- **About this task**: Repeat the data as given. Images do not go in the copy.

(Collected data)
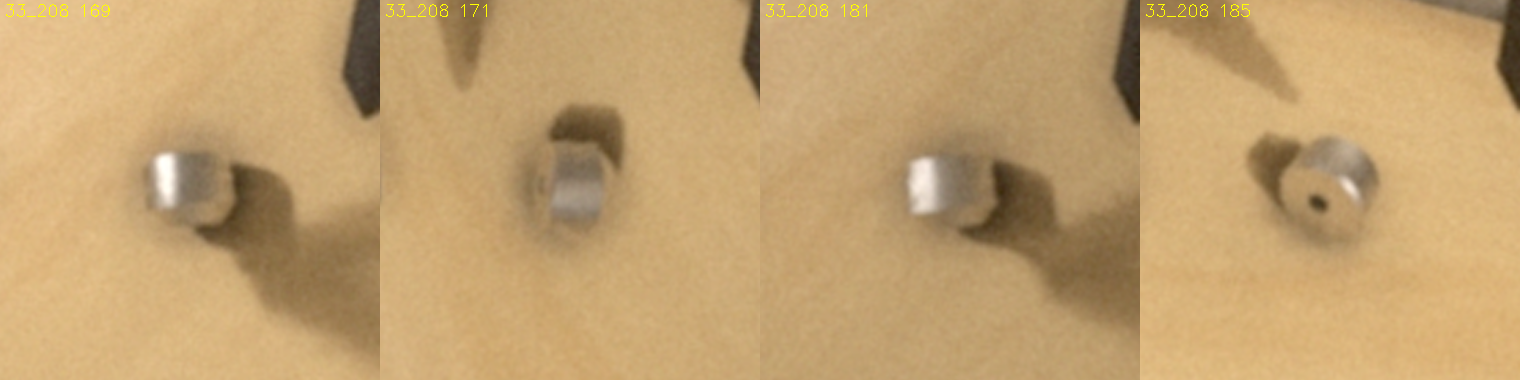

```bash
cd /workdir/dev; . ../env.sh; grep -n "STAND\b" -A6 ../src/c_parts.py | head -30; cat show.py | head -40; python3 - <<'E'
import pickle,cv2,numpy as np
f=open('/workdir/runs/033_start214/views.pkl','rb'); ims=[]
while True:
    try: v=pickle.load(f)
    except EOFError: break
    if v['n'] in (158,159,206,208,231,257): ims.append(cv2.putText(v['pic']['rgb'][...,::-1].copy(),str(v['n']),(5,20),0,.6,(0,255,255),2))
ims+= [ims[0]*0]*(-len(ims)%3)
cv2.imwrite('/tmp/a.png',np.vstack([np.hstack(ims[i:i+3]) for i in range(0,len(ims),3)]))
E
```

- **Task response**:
```bash
cd /workdir/dev; . ../env.sh; grep -n "STAND\b" -A6 ../src/c_parts.py | head -30; cat show.py | head -40; python3 - <<'E'
import pickle,cv2,numpy as np
f=open('/workdir/runs/033_start214/views.pkl','rb'); ims=[]
while True:
    try: v=pickle.load(f)
    except EOFError: break
    if v['n'] in (158,159,206,208,231,257): ims.append(cv2.putText(v['pic']['rgb'][...,::-1].copy(),str(v['n']),(5,20),0,.6,(0,255,255),2))
ims+= [ims[0]*0]*(-len(ims)%3)
cv2.imwrite('/tmp/a.png',np.vstack([np.hstack(ims[i:i+3]) for i in range(0,len(ims),3)]))
E
```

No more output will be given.